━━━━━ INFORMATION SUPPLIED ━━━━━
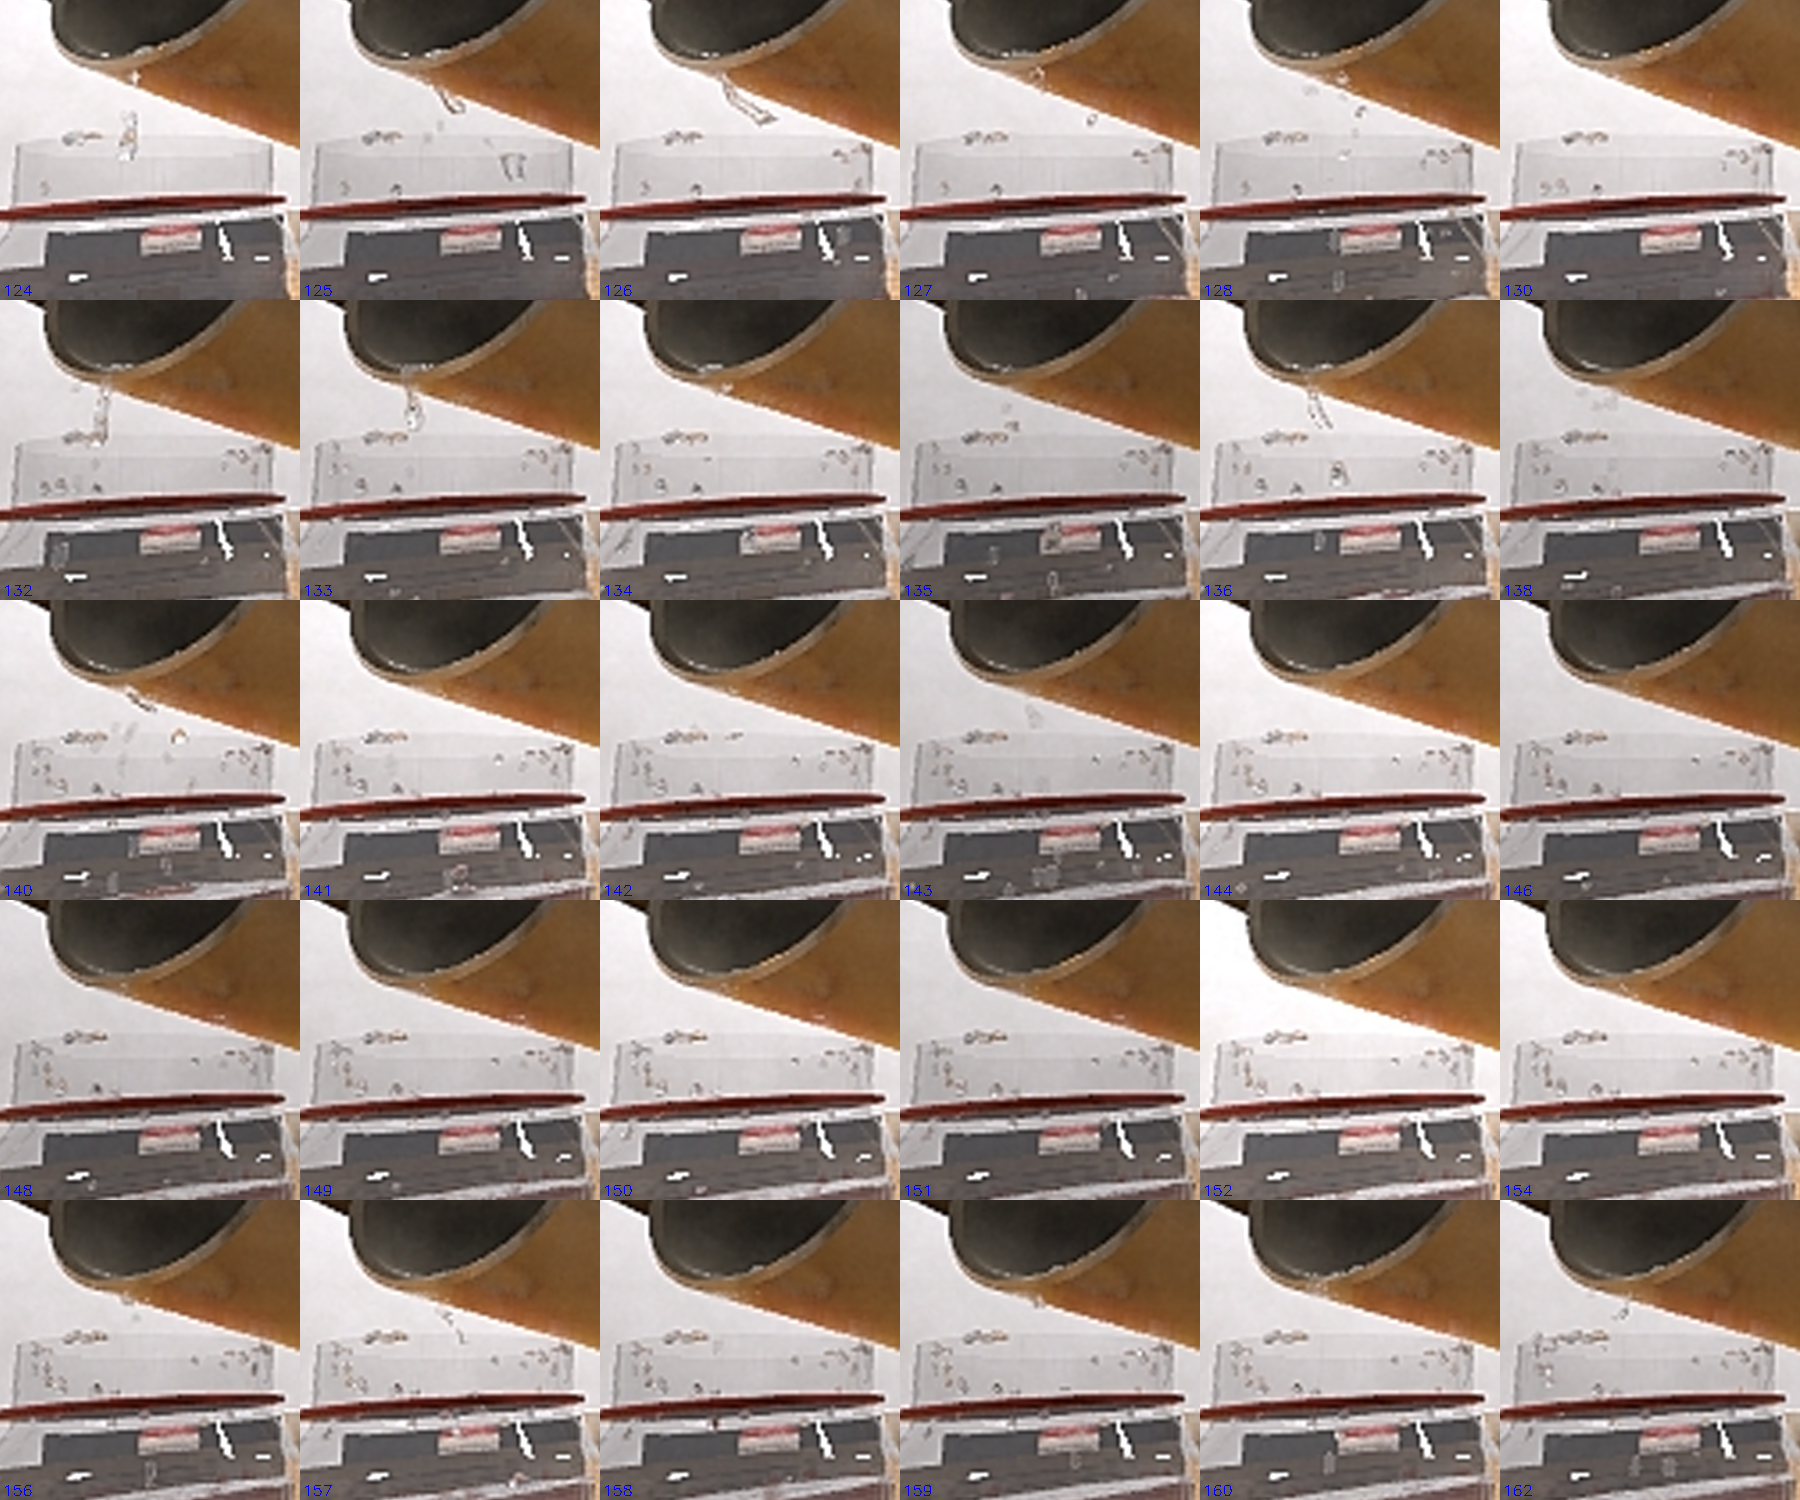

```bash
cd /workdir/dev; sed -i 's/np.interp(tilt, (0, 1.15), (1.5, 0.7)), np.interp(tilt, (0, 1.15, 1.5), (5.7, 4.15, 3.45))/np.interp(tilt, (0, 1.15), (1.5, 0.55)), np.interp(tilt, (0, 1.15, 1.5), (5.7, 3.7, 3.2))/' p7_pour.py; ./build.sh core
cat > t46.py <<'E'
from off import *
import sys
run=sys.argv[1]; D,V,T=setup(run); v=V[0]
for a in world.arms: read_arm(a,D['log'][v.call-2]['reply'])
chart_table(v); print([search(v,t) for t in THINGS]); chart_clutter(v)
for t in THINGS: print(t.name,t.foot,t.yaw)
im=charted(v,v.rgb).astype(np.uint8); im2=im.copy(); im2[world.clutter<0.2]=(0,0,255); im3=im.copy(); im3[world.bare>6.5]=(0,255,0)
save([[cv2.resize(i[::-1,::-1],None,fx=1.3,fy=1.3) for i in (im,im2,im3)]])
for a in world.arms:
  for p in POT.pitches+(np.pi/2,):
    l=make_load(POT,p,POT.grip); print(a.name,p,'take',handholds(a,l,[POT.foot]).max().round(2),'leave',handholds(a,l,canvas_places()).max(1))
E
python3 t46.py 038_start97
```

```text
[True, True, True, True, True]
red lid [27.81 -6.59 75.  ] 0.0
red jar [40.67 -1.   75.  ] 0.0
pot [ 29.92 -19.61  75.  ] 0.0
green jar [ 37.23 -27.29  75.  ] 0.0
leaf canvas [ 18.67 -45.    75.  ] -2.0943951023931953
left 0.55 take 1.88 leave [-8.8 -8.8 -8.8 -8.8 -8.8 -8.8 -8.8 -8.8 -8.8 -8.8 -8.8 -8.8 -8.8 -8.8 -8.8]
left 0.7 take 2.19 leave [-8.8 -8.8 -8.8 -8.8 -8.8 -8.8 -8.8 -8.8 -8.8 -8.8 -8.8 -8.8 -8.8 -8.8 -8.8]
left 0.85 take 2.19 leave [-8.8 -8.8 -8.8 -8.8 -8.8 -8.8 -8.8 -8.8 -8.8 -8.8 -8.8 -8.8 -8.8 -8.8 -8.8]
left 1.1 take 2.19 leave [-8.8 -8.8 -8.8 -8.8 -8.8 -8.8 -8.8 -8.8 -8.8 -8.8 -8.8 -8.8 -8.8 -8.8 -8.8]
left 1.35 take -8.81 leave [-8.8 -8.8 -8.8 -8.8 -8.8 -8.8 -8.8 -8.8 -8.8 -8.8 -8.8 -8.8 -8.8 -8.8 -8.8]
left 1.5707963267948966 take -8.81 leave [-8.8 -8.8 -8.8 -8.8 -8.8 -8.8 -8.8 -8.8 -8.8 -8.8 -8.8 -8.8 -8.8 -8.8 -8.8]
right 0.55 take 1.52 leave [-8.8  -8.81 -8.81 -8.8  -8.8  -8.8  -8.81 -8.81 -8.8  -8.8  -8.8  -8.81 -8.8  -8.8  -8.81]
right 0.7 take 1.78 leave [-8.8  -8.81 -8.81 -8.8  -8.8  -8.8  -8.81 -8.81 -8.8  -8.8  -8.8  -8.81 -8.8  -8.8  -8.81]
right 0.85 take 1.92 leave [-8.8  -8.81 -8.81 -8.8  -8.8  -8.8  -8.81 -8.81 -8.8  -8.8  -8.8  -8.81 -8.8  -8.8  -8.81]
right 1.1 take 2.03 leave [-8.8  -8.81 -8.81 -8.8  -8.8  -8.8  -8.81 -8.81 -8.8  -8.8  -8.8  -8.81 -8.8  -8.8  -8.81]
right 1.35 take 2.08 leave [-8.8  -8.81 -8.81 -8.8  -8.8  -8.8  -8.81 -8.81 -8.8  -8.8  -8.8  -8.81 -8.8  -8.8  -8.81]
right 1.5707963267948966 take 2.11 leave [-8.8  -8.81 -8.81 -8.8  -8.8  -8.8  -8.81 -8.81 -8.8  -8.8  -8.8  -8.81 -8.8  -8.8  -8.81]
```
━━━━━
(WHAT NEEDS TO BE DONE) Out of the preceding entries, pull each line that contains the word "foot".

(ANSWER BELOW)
for t in THINGS: print(t.name,t.foot,t.yaw)
    l=make_load(POT,p,POT.grip); print(a.name,p,'take',handholds(a,l,[POT.foot]).max().round(2),'leave',handholds(a,l,canvas_places()).max(1))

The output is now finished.